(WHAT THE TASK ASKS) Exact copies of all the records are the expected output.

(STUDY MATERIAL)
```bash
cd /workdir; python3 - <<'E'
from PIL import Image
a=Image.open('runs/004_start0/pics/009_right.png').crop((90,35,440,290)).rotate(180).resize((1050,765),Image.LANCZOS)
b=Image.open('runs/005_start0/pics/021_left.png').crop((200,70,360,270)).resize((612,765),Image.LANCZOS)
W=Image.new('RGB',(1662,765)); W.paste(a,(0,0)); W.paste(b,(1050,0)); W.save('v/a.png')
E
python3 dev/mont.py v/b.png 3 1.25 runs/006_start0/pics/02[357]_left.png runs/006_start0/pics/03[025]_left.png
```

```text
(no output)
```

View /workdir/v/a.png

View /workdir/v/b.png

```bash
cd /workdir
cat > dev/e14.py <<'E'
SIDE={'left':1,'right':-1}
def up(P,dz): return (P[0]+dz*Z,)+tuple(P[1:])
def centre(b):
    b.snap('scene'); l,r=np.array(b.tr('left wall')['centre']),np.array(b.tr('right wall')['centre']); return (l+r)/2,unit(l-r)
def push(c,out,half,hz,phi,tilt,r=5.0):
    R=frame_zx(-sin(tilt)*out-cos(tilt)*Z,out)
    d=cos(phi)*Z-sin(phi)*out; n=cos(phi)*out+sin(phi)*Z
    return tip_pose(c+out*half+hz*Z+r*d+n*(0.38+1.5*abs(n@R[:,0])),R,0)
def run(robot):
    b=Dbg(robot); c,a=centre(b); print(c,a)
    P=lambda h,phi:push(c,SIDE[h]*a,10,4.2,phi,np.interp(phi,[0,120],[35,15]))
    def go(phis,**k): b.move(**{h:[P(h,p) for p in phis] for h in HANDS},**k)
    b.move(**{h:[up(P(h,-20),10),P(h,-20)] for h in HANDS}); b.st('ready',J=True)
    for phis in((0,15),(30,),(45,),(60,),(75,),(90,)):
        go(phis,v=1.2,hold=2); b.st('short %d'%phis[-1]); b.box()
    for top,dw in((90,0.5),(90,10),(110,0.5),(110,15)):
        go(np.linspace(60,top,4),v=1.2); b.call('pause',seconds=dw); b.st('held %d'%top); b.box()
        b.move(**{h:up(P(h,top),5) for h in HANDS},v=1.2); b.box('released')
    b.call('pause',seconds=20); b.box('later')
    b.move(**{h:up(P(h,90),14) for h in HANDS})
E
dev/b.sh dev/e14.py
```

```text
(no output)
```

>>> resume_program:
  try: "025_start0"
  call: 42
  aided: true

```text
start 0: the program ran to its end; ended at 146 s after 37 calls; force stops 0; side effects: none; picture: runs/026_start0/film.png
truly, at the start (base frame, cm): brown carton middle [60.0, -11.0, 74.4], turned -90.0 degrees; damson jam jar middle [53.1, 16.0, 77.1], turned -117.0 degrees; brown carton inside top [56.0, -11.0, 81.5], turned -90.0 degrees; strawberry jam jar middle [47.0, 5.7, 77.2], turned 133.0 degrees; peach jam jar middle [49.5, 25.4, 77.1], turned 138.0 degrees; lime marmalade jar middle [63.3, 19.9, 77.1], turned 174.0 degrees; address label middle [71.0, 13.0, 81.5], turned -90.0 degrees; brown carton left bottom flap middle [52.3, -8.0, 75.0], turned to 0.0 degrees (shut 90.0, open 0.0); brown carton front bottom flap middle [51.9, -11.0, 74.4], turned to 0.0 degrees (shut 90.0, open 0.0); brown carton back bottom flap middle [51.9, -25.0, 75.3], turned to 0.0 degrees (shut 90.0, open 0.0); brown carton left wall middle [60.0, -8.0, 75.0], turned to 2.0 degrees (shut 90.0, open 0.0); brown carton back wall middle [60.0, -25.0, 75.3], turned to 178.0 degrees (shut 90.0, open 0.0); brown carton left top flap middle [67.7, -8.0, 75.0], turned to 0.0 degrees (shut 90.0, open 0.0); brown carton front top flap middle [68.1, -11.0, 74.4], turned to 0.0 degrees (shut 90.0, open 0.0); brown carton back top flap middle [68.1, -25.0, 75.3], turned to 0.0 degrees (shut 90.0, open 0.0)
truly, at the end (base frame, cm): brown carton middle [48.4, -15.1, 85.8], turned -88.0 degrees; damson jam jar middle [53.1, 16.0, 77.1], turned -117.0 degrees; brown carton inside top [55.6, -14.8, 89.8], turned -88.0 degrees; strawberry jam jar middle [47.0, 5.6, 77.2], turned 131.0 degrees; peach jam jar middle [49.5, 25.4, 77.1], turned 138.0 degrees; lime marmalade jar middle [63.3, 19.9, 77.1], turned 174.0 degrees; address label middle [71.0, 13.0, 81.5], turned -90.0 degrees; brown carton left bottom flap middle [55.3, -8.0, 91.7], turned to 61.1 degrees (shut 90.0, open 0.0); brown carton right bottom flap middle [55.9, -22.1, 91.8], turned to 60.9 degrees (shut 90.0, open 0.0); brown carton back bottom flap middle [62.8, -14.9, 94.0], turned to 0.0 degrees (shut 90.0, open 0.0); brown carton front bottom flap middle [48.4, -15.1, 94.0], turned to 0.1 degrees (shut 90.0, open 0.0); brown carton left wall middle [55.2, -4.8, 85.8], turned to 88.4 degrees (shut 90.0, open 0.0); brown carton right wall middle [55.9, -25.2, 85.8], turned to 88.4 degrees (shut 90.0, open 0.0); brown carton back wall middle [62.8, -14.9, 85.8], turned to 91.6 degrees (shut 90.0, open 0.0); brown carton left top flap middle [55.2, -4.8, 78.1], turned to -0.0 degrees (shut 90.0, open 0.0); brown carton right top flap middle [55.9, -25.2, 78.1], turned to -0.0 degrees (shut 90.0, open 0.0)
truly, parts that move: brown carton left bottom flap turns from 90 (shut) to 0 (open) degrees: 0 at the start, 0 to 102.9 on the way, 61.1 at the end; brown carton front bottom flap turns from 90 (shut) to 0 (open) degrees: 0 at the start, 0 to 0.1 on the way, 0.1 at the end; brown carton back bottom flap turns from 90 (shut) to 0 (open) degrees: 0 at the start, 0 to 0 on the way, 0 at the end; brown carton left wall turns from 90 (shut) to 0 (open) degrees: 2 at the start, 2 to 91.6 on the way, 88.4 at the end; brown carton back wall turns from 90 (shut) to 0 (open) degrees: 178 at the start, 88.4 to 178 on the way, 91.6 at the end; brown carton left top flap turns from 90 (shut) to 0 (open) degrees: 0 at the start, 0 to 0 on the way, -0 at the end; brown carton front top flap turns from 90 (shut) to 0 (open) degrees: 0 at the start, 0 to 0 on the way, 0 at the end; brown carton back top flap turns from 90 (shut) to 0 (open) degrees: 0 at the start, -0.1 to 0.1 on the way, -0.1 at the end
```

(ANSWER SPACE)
```bash
cd /workdir; python3 - <<'E'
from PIL import Image
a=Image.open('runs/004_start0/pics/009_right.png').crop((90,35,440,290)).rotate(180).resize((1050,765),Image.LANCZOS)
b=Image.open('runs/005_start0/pics/021_left.png').crop((200,70,360,270)).resize((612,765),Image.LANCZOS)
W=Image.new('RGB',(1662,765)); W.paste(a,(0,0)); W.paste(b,(1050,0)); W.save('v/a.png')
E
python3 dev/mont.py v/b.png 3 1.25 runs/006_start0/pics/02[357]_left.png runs/006_start0/pics/03[025]_left.png
```

```text
(no output)
```

View /workdir/v/a.png

View /workdir/v/b.png

```bash
cd /workdir
cat > dev/e14.py <<'E'
SIDE={'left':1,'right':-1}
def up(P,dz): return (P[0]+dz*Z,)+tuple(P[1:])
def centre(b):
    b.snap('scene'); l,r=np.array(b.tr('left wall')['centre']),np.array(b.tr('right wall')['centre']); return (l+r)/2,unit(l-r)
def push(c,out,half,hz,phi,tilt,r=5.0):
    R=frame_zx(-sin(tilt)*out-cos(tilt)*Z,out)
    d=cos(phi)*Z-sin(phi)*out; n=cos(phi)*out+sin(phi)*Z
    return tip_pose(c+out*half+hz*Z+r*d+n*(0.38+1.5*abs(n@R[:,0])),R,0)
def run(robot):
    b=Dbg(robot); c,a=centre(b); print(c,a)
    P=lambda h,phi:push(c,SIDE[h]*a,10,4.2,phi,np.interp(phi,[0,120],[35,15]))
    def go(phis,**k): b.move(**{h:[P(h,p) for p in phis] for h in HANDS},**k)
    b.move(**{h:[up(P(h,-20),10),P(h,-20)] for h in HANDS}); b.st('ready',J=True)
    for phis in((0,15),(30,),(45,),(60,),(75,),(90,)):
        go(phis,v=1.2,hold=2); b.st('short %d'%phis[-1]); b.box()
    for top,dw in((90,0.5),(90,10),(110,0.5),(110,15)):
        go(np.linspace(60,top,4),v=1.2); b.call('pause',seconds=dw); b.st('held %d'%top); b.box()
        b.move(**{h:up(P(h,top),5) for h in HANDS},v=1.2); b.box('released')
    b.call('pause',seconds=20); b.box('later')
    b.move(**{h:up(P(h,90),14) for h in HANDS})
E
dev/b.sh dev/e14.py
```

```text
(no output)
```

>>> resume_program:
  try: "025_start0"
  call: 42
  aided: true

```text
start 0: the program ran to its end; ended at 146 s after 37 calls; force stops 0; side effects: none; picture: runs/026_start0/film.png
truly, at the start (base frame, cm): brown carton middle [60.0, -11.0, 74.4], turned -90.0 degrees; damson jam jar middle [53.1, 16.0, 77.1], turned -117.0 degrees; brown carton inside top [56.0, -11.0, 81.5], turned -90.0 degrees; strawberry jam jar middle [47.0, 5.7, 77.2], turned 133.0 degrees; peach jam jar middle [49.5, 25.4, 77.1], turned 138.0 degrees; lime marmalade jar middle [63.3, 19.9, 77.1], turned 174.0 degrees; address label middle [71.0, 13.0, 81.5], turned -90.0 degrees; brown carton left bottom flap middle [52.3, -8.0, 75.0], turned to 0.0 degrees (shut 90.0, open 0.0); brown carton front bottom flap middle [51.9, -11.0, 74.4], turned to 0.0 degrees (shut 90.0, open 0.0); brown carton back bottom flap middle [51.9, -25.0, 75.3], turned to 0.0 degrees (shut 90.0, open 0.0); brown carton left wall middle [60.0, -8.0, 75.0], turned to 2.0 degrees (shut 90.0, open 0.0); brown carton back wall middle [60.0, -25.0, 75.3], turned to 178.0 degrees (shut 90.0, open 0.0); brown carton left top flap middle [67.7, -8.0, 75.0], turned to 0.0 degrees (shut 90.0, open 0.0); brown carton front top flap middle [68.1, -11.0, 74.4], turned to 0.0 degrees (shut 90.0, open 0.0); brown carton back top flap middle [68.1, -25.0, 75.3], turned to 0.0 degrees (shut 90.0, open 0.0)
truly, at the end (base frame, cm): brown carton middle [48.4, -15.1, 85.8], turned -88.0 degrees; damson jam jar middle [53.1, 16.0, 77.1], turned -117.0 degrees; brown carton inside top [55.6, -14.8, 89.8], turned -88.0 degrees; strawberry jam jar middle [47.0, 5.6, 77.2], turned 131.0 degrees; peach jam jar middle [49.5, 25.4, 77.1], turned 138.0 degrees; lime marmalade jar middle [63.3, 19.9, 77.1], turned 174.0 degrees; address label middle [71.0, 13.0, 81.5], turned -90.0 degrees; brown carton left bottom flap middle [55.3, -8.0, 91.7], turned to 61.1 degrees (shut 90.0, open 0.0); brown carton right bottom flap middle [55.9, -22.1, 91.8], turned to 60.9 degrees (shut 90.0, open 0.0); brown carton back bottom flap middle [62.8, -14.9, 94.0], turned to 0.0 degrees (shut 90.0, open 0.0); brown carton front bottom flap middle [48.4, -15.1, 94.0], turned to 0.1 degrees (shut 90.0, open 0.0); brown carton left wall middle [55.2, -4.8, 85.8], turned to 88.4 degrees (shut 90.0, open 0.0); brown carton right wall middle [55.9, -25.2, 85.8], turned to 88.4 degrees (shut 90.0, open 0.0); brown carton back wall middle [62.8, -14.9, 85.8], turned to 91.6 degrees (shut 90.0, open 0.0); brown carton left top flap middle [55.2, -4.8, 78.1], turned to -0.0 degrees (shut 90.0, open 0.0); brown carton right top flap middle [55.9, -25.2, 78.1], turned to -0.0 degrees (shut 90.0, open 0.0)
truly, parts that move: brown carton left bottom flap turns from 90 (shut) to 0 (open) degrees: 0 at the start, 0 to 102.9 on the way, 61.1 at the end; brown carton front bottom flap turns from 90 (shut) to 0 (open) degrees: 0 at the start, 0 to 0.1 on the way, 0.1 at the end; brown carton back bottom flap turns from 90 (shut) to 0 (open) degrees: 0 at the start, 0 to 0 on the way, 0 at the end; brown carton left wall turns from 90 (shut) to 0 (open) degrees: 2 at the start, 2 to 91.6 on the way, 88.4 at the end; brown carton back wall turns from 90 (shut) to 0 (open) degrees: 178 at the start, 88.4 to 178 on the way, 91.6 at the end; brown carton left top flap turns from 90 (shut) to 0 (open) degrees: 0 at the start, 0 to 0 on the way, -0 at the end; brown carton front top flap turns from 90 (shut) to 0 (open) degrees: 0 at the start, 0 to 0 on the way, 0 at the end; brown carton back top flap turns from 90 (shut) to 0 (open) degrees: 0 at the start, -0.1 to 0.1 on the way, -0.1 at the end
```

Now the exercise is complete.